Purpose: Unplanned excisions of soft tissue sarcomas (STS) occur due to inadequate suspicion for malignancy, resulting in higher local recurrence rates despite subsequent tumor bed excision (TBE) and oncologic management. MRI findings may influence the need for adjuvant therapy and aid definitive surgical planning. We sought to identify MRI features associated with presence of residual disease after unplanned excision, focusing on disease that was measurable but small (less than 5 cubic cm).
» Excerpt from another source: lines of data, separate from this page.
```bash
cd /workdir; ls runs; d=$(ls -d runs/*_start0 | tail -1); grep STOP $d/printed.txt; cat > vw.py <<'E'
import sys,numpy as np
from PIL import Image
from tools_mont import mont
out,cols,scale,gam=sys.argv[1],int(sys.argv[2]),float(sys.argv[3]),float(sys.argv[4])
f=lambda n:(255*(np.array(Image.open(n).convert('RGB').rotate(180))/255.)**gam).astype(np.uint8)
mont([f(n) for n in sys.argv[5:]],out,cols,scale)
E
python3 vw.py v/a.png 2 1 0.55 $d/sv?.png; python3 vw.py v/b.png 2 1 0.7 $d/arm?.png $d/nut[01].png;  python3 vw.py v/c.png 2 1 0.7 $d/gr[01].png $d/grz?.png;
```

Materials and Methods: IRB approved review of medical records identified patients referred to our institution following unplanned excision of STS from January 2013 to August 2015. The study group consisted of those patients who underwent subsequent TBE at our institution and had MRI of the excision site prior to TBE. Patients with gross residual tumor (greater than 5 cubic cm) were excluded. MRI studies were evaluated to determine depth of tissue involvement, presence of nodular enhancement, and maximum length of soft tissue edema. In order to reduce the influence of the body part size on the measure of edema, a normalized measure of edema was obtained by dividing the maximum length of edema by the sum of the anterior-posterior and transverse dimensions of the nearest long bone. Results were correlated with histology from unplanned excision and TBE.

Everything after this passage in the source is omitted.